The secret to organic list growth is offering an exchange of value through a Lead Magnet (or opt-in incentive). People rarely give away their contact info for free anymore; you need to give them a compelling reason to subscribe:

  • Exclusive Discounts: Give an immediate financial incentive, like "Sign up for our newsletter and get 15% off your first order." (Highly effective for e-commerce).

  • Educational Checklists or Guides: A short, practical PDF that solves a highly specific problem. For example, an RV Park might offer "The Ultimate Checklist to Winterize Your RV."

  • Templates and Swipe Files: Ready-to-use resources like Excel calculators, design templates, or recipes and meal planners that save your audience hours of manual work.

  • Webinars or Mini-Courses: A free 30-minute educational video or a 5-day email course that positions you as an industry expert.


4. What Kinds of Content Should You Send?

Consistency is key to keeping your list warm. If you only email your subscribers when you want to sell something, they will quickly tune you out. Balance your strategy by mixing up your content types:

  • Educational Content: Share your expertise. Write actionable blog summaries, industry news breakdowns, or "how-to" tips that make your subscribers' lives easier or better.

  • Storytelling & Behind-the-Scenes: People buy from people, not faceless corporations. Share the origin story of your business, introduce team members, or talk openly about a business lesson you recently learned.

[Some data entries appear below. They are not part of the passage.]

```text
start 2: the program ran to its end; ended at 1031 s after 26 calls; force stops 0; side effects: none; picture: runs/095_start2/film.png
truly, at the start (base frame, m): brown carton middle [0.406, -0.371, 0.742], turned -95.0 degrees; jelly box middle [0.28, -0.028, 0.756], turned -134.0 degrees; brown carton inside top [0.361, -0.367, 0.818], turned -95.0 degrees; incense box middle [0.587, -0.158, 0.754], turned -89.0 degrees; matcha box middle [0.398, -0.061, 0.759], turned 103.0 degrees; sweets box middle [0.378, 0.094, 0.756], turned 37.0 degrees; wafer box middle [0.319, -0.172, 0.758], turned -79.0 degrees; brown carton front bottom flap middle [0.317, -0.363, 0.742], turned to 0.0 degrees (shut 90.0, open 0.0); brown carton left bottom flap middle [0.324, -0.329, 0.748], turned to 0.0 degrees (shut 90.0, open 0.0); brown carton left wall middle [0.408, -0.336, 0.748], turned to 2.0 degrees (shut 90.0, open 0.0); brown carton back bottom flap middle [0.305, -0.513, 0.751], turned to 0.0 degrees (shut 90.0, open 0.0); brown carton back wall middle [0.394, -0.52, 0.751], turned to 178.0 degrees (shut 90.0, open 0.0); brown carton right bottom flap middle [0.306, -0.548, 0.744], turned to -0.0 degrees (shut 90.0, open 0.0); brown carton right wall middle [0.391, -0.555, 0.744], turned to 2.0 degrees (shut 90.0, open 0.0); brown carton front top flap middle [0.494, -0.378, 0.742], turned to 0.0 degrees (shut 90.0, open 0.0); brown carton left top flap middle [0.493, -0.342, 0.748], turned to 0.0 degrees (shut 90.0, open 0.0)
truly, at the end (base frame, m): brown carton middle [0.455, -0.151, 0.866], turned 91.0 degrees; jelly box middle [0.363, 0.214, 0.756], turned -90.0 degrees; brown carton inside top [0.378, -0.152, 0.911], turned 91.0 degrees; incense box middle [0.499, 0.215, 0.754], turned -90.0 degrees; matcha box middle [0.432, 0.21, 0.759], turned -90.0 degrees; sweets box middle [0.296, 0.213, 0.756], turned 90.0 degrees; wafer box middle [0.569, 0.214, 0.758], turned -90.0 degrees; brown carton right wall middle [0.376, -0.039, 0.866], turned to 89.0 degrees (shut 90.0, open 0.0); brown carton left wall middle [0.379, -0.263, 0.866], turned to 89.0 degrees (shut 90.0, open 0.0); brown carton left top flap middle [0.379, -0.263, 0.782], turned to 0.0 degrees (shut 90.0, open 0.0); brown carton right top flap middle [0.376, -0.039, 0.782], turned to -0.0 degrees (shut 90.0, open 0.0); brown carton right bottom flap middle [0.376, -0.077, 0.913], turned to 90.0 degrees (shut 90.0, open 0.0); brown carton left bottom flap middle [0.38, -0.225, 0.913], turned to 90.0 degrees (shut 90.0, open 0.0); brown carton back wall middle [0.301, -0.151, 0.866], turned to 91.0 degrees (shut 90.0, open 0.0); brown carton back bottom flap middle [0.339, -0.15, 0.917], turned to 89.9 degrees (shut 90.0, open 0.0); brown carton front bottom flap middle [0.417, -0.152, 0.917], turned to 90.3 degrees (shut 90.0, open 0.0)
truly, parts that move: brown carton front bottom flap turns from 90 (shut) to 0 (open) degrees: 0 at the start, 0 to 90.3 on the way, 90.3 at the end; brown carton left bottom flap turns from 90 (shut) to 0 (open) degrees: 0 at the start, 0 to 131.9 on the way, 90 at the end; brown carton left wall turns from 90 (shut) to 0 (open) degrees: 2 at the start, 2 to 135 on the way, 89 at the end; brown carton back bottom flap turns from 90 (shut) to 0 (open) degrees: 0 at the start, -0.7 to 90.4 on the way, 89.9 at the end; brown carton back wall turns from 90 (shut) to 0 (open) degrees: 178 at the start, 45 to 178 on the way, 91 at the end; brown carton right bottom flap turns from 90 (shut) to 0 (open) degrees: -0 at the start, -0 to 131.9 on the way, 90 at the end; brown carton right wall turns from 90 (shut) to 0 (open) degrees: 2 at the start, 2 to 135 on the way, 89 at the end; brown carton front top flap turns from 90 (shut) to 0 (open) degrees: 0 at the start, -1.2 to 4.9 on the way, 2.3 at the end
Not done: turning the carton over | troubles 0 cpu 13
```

  • Product & Service Updates: Announce new inventory, service updates, upcoming events, or major business milestones.

  • Promotional Offers: Run limited-time flash sales, offer holiday promotions, or give your email list early, VIP access to a new collection before the general public.

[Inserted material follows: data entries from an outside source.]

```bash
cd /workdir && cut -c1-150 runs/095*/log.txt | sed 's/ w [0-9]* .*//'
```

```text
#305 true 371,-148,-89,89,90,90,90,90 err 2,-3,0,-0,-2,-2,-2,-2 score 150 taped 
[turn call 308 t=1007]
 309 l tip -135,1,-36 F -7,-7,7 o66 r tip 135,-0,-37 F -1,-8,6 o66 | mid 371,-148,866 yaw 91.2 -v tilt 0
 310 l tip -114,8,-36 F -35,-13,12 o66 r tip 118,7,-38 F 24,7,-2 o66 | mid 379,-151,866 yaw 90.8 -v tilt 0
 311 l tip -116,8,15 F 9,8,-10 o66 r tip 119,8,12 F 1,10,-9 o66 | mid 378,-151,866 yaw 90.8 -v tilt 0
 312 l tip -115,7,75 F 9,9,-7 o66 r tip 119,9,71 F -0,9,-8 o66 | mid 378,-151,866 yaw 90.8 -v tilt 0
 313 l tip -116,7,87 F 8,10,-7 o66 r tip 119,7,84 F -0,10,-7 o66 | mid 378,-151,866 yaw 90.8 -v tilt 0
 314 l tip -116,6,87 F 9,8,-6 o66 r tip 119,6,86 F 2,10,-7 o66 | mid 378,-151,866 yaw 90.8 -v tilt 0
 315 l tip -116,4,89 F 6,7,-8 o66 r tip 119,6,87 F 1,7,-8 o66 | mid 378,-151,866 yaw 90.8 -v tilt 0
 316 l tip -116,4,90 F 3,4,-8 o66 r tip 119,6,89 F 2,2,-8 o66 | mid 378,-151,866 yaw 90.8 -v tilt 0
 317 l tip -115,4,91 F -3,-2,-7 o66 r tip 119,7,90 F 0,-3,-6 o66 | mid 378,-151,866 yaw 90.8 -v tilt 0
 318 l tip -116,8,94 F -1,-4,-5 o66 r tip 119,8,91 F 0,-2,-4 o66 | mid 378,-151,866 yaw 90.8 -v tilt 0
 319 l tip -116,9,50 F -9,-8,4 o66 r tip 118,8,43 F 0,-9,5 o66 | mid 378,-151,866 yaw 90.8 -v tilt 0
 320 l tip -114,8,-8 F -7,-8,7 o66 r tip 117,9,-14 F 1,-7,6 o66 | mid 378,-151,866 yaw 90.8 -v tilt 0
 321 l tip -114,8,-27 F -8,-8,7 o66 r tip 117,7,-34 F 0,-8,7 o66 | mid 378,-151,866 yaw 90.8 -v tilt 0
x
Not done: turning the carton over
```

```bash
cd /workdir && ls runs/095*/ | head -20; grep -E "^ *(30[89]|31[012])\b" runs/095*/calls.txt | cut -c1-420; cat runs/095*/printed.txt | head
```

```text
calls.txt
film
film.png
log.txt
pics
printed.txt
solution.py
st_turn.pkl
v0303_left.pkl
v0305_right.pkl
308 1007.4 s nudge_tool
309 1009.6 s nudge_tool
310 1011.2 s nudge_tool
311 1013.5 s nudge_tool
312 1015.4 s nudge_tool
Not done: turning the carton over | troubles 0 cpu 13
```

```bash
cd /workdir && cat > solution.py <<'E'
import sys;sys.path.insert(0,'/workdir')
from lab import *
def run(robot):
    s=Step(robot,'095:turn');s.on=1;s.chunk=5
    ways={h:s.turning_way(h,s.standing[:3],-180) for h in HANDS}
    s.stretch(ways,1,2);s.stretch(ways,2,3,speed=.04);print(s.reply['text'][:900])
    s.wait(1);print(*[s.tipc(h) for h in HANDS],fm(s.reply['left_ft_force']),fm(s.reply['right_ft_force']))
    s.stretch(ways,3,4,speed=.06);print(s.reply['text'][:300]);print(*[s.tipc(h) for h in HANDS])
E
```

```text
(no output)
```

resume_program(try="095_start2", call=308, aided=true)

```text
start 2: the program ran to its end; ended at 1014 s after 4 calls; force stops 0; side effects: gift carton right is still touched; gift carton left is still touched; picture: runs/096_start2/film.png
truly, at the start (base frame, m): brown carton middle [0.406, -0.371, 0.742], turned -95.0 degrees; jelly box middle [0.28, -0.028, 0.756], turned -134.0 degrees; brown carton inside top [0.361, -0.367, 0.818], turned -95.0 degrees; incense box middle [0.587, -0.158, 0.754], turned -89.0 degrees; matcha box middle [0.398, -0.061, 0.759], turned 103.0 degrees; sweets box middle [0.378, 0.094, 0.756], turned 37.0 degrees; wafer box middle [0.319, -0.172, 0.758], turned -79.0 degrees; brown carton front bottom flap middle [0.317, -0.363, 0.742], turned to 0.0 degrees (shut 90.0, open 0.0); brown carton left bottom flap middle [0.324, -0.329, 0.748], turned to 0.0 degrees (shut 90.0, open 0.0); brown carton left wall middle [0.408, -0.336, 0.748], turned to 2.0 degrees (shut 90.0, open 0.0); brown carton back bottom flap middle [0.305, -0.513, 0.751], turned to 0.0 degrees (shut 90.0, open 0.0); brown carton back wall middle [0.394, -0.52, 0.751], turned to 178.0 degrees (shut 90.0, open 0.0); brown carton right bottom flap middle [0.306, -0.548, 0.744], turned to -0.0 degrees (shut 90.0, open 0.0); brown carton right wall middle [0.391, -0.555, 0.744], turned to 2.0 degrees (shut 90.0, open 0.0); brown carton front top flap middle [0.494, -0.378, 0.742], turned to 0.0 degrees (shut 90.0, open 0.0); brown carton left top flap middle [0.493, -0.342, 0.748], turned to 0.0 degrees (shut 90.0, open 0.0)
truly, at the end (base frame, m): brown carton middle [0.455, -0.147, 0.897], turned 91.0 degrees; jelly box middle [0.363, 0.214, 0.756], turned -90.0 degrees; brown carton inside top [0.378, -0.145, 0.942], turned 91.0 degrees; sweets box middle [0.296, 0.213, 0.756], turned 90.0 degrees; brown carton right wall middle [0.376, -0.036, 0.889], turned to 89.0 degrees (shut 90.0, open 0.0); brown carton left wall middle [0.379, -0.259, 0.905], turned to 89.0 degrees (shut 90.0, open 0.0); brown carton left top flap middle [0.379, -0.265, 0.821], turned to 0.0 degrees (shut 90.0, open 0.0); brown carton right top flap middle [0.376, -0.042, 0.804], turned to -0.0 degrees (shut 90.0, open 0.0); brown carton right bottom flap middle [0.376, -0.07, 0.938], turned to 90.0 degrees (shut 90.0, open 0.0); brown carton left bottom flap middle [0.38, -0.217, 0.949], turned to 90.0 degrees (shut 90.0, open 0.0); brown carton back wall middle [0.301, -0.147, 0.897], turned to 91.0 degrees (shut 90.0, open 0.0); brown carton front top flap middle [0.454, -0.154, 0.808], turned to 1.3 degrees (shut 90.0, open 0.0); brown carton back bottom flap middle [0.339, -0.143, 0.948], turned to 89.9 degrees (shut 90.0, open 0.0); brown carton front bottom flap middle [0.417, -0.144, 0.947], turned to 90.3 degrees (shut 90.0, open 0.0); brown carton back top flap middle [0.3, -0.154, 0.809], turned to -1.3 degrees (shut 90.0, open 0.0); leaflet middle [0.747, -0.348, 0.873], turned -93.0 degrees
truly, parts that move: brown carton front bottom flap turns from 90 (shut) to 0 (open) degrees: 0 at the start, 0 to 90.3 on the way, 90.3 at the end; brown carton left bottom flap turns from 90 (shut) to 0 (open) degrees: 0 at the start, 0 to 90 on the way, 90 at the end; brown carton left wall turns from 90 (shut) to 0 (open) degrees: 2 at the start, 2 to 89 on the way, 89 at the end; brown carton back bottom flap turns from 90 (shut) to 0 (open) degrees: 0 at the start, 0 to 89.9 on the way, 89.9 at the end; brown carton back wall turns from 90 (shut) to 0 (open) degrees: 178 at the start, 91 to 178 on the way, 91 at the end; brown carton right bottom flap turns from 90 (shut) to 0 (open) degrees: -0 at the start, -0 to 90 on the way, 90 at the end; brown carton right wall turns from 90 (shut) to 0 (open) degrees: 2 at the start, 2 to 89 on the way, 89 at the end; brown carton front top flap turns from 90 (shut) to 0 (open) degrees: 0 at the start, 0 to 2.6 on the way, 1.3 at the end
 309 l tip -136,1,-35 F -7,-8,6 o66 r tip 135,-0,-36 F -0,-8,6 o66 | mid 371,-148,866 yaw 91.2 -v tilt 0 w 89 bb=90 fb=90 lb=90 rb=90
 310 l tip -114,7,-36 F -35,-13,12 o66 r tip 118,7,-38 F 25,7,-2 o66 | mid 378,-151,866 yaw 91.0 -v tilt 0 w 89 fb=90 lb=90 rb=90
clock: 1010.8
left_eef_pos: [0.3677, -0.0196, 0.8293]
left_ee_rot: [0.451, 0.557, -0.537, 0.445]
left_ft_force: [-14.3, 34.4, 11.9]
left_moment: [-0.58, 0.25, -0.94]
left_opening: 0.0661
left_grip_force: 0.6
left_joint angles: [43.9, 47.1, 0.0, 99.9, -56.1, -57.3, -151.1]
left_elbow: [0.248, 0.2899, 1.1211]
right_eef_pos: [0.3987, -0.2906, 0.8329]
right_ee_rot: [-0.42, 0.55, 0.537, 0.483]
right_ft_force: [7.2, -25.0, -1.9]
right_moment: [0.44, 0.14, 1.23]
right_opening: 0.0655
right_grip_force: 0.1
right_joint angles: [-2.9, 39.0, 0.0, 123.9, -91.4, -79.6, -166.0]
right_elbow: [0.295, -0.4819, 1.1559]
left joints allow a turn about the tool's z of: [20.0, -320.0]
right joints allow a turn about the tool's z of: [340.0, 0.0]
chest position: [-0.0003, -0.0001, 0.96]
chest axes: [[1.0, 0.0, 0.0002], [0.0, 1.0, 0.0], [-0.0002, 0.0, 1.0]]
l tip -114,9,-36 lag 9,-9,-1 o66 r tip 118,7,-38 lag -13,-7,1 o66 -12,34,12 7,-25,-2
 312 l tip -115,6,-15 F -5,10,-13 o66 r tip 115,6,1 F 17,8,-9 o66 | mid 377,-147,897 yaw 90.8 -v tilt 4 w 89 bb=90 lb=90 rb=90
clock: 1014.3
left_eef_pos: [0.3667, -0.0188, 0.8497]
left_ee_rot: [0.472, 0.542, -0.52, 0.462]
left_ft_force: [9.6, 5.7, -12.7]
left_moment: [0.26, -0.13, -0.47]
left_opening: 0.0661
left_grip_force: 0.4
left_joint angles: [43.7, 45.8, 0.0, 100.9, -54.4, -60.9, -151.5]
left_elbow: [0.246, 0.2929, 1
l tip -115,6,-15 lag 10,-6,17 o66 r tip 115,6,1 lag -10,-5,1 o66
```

5. How to Add Value to Guarantee High Open Rates

Your emails are competing with hundreds of others for your subscribers' limited attention. To ensure your messages get opened rather than deleted, you must prioritize reader value above everything else.

  • Master the Subject Line & Preview Text: Think of your subject line as a book cover. Keep it under 50 characters, create a sense of curiosity or urgency, and pair it intelligently with compelling preview text to summarize the value inside.

  • Segment Your Audience: Do not treat your email list like one giant monolith. Group your subscribers based on their interests or behavior (e.g., past buyers vs. cold prospects). Sending highly relevant content to smaller groups dramatically boosts engagement. Your EMP will have tools to help you segment your audience.

  • Adopt a "Give More Than You Take" Philosophy: Aim for an 80/20 ratio. Provide pure value—entertainment, education, free resources—80% of the time, and reserve direct sales pitches for the remaining 20%.

  • Optimize for Mobile Devices: Over 50% of emails are opened on smartphones. Keep paragraphs short (2–3 sentences max), use clear buttons for links, and avoid heavy imagery that slows down mobile loading times.


You Can Do Email Marketing - Get Started Today!

Email marketing is a marathon, not a sprint. Focus on building genuine relationships with the subscribers you do have, delivering consistent value, and keeping your content clear and compliant. Over time, your email list will become one of the most reliable revenue-generating assets in your entire business toolkit.